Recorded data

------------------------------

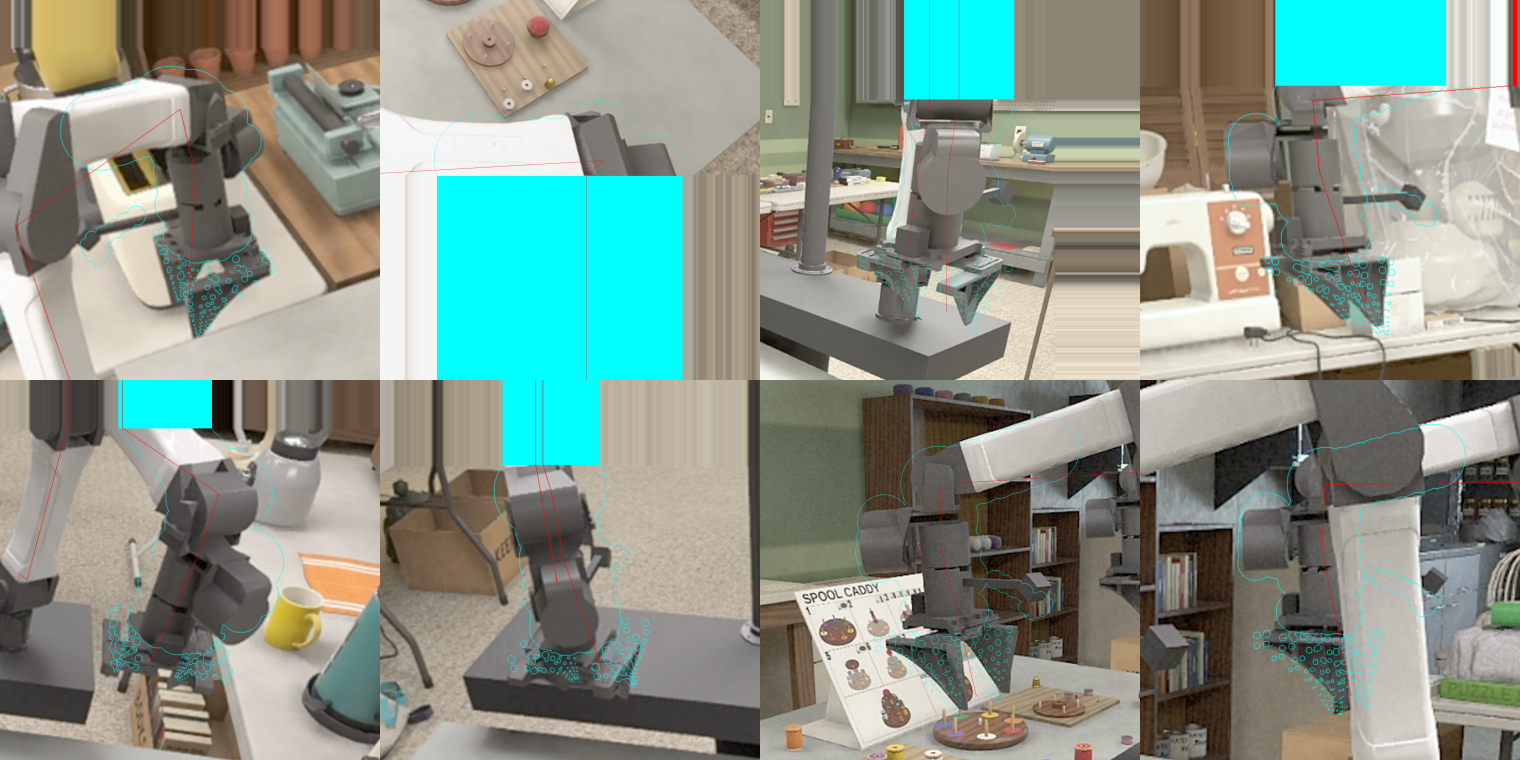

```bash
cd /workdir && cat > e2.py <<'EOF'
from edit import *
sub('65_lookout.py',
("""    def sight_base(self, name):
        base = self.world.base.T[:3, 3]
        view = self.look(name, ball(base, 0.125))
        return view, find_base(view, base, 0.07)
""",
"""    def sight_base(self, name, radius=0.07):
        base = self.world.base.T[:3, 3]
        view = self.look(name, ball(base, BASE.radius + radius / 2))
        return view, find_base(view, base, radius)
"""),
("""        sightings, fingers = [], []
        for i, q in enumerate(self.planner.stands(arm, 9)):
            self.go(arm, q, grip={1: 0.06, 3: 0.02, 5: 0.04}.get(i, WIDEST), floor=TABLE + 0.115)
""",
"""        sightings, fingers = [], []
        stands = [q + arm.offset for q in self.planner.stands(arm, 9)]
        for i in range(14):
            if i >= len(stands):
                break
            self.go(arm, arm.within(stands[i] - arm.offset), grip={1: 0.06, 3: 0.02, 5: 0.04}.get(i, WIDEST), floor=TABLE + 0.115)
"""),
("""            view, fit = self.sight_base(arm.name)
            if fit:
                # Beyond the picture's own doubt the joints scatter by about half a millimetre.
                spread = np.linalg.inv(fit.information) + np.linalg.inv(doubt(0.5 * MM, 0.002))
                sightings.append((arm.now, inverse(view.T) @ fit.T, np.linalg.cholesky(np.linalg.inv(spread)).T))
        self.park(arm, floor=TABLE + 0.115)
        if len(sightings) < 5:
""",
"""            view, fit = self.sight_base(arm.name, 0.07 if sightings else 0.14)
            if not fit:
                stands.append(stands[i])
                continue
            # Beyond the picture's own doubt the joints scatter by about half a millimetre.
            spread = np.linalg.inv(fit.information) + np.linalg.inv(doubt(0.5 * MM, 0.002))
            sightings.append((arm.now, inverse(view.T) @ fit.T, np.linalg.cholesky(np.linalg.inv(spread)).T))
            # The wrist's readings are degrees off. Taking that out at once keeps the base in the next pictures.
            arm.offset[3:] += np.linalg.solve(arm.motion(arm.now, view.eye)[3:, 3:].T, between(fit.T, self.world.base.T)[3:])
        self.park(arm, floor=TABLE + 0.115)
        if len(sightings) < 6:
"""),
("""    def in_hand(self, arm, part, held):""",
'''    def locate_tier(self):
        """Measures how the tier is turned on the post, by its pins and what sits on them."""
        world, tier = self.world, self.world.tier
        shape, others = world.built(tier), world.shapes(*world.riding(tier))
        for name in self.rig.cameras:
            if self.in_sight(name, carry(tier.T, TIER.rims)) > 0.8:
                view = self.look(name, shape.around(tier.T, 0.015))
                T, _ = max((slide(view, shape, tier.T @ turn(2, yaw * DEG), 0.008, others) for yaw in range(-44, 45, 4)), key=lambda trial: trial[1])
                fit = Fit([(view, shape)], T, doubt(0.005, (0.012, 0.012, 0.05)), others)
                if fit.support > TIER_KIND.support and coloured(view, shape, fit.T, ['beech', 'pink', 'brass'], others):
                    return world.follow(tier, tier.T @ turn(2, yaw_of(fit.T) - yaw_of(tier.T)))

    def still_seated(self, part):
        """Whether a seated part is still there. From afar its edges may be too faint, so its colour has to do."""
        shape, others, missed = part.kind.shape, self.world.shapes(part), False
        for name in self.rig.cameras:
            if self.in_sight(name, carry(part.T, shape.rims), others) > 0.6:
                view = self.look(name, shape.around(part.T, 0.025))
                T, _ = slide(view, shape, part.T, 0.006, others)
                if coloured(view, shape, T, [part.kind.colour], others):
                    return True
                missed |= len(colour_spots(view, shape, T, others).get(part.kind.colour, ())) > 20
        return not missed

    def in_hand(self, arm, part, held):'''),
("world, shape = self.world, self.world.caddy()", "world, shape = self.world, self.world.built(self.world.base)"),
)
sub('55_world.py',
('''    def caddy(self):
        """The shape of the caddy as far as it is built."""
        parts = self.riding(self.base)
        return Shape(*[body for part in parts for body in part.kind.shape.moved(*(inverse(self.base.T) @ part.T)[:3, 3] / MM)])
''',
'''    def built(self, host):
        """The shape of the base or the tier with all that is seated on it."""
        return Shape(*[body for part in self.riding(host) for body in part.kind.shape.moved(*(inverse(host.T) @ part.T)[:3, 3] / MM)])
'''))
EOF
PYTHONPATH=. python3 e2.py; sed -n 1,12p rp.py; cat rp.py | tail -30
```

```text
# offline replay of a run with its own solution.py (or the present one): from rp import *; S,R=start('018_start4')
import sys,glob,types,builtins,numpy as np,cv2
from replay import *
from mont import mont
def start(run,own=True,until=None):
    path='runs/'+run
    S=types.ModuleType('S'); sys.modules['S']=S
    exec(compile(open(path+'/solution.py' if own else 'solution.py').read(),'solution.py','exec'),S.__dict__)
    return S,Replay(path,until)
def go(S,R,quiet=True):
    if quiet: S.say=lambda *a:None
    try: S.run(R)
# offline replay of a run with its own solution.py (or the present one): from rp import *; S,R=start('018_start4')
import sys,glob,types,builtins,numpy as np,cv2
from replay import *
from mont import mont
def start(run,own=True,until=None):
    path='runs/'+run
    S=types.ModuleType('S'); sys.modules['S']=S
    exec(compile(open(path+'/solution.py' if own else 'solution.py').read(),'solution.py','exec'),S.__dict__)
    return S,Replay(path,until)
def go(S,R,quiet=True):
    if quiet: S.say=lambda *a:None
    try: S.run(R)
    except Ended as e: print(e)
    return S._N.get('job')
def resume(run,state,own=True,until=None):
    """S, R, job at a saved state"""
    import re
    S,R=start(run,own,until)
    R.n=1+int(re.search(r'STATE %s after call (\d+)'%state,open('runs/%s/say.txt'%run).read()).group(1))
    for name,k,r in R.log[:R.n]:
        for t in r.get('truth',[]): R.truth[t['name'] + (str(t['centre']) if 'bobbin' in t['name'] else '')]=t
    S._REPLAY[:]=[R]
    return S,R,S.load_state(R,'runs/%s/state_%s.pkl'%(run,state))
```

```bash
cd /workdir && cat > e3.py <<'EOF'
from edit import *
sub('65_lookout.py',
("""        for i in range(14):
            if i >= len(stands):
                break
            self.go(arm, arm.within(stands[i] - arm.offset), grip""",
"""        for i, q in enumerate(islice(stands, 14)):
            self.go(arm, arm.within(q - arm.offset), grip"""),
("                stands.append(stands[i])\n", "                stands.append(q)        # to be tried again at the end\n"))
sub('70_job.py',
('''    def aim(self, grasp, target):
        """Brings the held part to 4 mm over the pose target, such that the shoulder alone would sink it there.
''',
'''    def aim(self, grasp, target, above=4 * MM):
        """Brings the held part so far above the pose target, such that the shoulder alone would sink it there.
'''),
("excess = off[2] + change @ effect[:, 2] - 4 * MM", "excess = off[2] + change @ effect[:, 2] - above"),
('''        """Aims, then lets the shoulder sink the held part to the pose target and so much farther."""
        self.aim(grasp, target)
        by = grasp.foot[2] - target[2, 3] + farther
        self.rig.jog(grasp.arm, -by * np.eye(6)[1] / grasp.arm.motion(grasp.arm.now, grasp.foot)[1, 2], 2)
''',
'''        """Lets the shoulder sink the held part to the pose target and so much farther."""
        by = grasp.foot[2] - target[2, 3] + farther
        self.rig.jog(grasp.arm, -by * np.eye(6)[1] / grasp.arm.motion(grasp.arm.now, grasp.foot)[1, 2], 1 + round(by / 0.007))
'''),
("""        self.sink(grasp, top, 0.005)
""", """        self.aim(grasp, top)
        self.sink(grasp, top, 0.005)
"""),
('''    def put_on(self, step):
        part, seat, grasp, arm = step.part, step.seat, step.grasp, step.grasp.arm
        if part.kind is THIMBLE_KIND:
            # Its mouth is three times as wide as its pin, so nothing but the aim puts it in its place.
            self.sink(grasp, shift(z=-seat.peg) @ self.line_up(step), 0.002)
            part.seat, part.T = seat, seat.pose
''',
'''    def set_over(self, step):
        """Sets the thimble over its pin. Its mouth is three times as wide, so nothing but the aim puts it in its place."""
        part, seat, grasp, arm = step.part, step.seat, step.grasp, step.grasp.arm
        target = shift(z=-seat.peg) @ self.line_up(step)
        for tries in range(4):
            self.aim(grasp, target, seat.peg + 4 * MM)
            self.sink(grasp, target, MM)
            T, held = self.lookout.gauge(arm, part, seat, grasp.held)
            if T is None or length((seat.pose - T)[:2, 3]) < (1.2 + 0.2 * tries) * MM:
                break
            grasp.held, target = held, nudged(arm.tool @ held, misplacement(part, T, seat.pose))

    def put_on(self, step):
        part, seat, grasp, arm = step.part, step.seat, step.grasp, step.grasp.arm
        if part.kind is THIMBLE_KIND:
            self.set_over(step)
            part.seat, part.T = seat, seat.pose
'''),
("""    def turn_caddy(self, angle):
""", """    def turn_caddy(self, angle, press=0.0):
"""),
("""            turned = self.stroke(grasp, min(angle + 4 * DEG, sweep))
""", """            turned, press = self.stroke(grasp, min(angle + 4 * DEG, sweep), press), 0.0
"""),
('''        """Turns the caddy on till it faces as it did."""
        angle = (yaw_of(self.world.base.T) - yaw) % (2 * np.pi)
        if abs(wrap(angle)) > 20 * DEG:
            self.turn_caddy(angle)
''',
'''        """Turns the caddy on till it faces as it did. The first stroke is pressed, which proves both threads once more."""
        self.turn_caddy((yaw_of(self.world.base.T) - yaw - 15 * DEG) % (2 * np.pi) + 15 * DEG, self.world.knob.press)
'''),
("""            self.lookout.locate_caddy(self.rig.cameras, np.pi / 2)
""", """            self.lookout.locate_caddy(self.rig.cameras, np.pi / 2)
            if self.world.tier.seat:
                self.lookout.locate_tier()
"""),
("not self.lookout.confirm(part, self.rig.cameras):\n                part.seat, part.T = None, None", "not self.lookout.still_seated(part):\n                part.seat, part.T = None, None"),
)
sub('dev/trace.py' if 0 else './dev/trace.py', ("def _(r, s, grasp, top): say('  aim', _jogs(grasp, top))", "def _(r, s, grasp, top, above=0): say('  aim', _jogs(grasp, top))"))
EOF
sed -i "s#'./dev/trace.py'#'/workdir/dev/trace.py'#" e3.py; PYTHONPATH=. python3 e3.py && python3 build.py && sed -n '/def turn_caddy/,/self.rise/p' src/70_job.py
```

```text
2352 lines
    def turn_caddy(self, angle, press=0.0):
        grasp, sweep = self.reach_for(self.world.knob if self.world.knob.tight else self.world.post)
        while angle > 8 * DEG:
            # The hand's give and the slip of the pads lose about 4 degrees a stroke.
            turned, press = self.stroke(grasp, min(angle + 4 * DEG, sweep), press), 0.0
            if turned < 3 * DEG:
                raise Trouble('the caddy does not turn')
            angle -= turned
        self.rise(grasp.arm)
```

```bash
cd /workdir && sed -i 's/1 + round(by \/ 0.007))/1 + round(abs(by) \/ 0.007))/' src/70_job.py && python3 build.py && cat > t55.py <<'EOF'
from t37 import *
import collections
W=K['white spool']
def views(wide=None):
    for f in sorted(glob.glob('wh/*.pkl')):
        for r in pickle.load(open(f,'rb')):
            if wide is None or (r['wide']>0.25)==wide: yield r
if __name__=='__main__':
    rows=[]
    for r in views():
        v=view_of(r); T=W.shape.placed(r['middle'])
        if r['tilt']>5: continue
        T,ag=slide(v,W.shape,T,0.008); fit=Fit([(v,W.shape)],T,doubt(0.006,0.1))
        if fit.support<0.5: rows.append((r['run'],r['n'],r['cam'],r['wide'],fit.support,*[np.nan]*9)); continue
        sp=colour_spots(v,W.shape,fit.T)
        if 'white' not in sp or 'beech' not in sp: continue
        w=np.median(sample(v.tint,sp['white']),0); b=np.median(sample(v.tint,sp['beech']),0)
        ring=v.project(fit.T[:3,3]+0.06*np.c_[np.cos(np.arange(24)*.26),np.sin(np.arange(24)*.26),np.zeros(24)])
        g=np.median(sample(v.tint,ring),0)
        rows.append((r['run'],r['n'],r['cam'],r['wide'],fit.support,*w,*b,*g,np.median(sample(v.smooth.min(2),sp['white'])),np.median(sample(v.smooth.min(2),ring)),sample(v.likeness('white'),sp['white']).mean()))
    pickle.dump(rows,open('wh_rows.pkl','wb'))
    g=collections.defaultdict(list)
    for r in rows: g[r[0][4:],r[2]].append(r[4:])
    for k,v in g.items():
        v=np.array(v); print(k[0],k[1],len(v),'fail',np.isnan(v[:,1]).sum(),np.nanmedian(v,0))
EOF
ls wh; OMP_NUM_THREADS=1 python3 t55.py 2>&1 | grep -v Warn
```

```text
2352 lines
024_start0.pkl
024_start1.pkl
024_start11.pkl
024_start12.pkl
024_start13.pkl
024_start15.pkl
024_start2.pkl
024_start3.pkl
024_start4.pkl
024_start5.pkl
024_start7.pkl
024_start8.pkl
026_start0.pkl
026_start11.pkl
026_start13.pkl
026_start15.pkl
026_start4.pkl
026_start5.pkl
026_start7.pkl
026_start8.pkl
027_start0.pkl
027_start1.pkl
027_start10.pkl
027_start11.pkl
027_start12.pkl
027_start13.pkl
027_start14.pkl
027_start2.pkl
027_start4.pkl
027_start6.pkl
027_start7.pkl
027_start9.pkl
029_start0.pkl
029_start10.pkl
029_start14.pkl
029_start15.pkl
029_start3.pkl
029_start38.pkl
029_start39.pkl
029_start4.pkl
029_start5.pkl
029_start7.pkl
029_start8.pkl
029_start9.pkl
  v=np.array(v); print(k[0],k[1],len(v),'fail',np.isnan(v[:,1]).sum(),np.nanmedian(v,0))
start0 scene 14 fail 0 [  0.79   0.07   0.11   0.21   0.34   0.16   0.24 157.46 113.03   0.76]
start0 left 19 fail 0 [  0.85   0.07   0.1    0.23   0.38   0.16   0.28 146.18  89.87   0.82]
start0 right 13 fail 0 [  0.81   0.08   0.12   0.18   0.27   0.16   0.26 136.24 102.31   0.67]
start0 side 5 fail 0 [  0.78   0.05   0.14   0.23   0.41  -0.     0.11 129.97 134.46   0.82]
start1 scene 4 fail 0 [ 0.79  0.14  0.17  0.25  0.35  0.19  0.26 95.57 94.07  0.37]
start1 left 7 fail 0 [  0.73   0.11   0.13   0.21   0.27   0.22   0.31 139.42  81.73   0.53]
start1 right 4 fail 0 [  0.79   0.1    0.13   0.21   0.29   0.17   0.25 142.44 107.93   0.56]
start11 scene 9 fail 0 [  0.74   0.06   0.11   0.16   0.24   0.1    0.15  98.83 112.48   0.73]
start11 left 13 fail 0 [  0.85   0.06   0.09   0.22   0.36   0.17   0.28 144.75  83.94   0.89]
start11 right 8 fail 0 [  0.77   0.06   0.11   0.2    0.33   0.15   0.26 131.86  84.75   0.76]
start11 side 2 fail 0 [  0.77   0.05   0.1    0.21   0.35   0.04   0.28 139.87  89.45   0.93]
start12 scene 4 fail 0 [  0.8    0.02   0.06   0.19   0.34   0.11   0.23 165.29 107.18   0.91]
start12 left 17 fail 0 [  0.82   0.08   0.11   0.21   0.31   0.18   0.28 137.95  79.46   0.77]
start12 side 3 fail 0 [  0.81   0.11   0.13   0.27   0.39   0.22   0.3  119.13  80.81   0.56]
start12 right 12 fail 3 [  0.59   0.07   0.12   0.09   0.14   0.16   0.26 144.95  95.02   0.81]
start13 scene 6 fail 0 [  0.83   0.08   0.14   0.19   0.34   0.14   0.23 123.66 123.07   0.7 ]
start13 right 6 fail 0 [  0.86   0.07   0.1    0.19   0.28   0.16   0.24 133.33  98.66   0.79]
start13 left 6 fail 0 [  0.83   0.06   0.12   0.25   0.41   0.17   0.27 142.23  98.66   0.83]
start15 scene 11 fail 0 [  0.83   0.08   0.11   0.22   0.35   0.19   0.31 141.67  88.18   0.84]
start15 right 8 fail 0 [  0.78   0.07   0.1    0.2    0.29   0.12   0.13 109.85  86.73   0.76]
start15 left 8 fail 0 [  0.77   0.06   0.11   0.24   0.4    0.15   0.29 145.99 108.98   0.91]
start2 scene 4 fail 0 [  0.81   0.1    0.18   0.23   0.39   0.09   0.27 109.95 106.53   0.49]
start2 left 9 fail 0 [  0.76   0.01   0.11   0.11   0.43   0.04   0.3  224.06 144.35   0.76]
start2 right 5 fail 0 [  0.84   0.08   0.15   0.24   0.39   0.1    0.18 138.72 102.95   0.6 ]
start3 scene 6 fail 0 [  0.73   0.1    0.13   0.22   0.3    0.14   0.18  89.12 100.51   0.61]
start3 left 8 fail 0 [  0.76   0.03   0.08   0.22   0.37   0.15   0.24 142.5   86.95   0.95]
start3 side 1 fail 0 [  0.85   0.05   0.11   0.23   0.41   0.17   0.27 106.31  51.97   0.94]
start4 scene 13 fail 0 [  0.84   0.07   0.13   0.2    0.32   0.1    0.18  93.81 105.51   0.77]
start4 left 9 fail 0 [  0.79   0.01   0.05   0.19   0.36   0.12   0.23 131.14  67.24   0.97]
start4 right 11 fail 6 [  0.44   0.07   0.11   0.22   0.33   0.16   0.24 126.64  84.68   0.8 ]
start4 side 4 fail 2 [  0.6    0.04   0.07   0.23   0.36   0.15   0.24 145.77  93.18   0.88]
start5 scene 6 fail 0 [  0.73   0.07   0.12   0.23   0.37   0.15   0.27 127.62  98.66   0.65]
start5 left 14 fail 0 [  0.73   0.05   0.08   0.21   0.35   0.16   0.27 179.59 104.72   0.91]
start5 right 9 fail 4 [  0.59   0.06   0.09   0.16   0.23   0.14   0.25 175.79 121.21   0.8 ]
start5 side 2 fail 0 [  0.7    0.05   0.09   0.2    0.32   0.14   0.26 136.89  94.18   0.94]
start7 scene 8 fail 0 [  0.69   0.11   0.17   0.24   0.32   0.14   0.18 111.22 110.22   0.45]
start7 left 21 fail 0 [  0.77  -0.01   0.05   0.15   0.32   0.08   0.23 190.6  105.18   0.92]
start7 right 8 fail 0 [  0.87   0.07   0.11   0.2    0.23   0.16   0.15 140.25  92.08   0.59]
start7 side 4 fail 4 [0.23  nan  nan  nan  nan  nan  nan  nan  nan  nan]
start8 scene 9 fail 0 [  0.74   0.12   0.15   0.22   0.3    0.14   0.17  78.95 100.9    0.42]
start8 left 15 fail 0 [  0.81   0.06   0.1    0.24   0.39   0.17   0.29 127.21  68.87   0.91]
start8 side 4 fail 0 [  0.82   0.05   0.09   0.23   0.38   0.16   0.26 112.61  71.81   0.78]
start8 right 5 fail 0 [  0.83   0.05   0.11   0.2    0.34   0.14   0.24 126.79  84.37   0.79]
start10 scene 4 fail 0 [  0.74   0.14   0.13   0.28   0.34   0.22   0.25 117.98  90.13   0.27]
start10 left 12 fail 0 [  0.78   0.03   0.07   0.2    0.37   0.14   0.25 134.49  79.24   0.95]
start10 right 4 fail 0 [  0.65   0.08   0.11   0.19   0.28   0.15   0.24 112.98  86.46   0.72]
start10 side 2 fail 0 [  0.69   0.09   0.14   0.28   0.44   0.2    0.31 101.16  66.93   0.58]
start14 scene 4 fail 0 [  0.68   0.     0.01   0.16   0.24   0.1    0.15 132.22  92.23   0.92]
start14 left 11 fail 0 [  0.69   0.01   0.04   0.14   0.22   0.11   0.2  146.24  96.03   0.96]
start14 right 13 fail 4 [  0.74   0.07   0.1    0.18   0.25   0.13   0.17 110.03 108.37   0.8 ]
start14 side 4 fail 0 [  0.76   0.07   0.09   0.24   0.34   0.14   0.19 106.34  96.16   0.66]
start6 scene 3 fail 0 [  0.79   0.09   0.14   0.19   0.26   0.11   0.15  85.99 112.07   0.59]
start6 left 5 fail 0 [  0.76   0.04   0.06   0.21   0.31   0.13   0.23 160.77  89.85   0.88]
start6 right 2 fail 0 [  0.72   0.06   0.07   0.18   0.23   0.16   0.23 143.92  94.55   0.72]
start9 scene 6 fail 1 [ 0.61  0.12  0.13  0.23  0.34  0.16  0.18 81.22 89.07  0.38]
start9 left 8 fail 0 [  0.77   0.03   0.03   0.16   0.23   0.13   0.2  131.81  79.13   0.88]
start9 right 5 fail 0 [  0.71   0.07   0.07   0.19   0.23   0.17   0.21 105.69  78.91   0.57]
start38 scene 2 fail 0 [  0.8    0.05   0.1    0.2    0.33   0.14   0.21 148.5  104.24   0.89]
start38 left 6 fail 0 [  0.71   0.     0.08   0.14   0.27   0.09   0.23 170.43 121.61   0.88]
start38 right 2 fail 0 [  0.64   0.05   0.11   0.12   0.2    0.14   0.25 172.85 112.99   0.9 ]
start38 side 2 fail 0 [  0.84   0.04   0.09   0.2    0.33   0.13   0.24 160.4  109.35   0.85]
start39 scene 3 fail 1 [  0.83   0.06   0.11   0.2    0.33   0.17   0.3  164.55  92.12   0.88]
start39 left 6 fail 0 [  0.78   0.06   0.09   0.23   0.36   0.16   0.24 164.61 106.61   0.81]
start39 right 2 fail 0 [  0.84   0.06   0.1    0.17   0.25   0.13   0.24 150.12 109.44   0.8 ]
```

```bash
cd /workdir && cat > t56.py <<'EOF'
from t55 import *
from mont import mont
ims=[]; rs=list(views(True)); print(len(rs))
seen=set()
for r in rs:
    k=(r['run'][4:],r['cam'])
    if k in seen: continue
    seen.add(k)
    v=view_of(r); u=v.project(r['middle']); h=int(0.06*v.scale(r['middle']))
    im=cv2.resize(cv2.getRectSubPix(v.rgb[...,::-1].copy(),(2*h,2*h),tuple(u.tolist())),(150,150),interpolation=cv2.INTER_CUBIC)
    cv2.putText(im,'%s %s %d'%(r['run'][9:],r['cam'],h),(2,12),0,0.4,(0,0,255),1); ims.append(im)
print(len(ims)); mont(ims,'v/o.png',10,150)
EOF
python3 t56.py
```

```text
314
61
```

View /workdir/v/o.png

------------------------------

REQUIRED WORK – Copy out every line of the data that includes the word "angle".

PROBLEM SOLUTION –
("""    def turn_caddy(self, angle):
""", """    def turn_caddy(self, angle, press=0.0):
("""            turned = self.stroke(grasp, min(angle + 4 * DEG, sweep))
""", """            turned, press = self.stroke(grasp, min(angle + 4 * DEG, sweep), press), 0.0
        angle = (yaw_of(self.world.base.T) - yaw) % (2 * np.pi)
        if abs(wrap(angle)) > 20 * DEG:
            self.turn_caddy(angle)
    def turn_caddy(self, angle, press=0.0):
        while angle > 8 * DEG:
            turned, press = self.stroke(grasp, min(angle + 4 * DEG, sweep), press), 0.0
            angle -= turned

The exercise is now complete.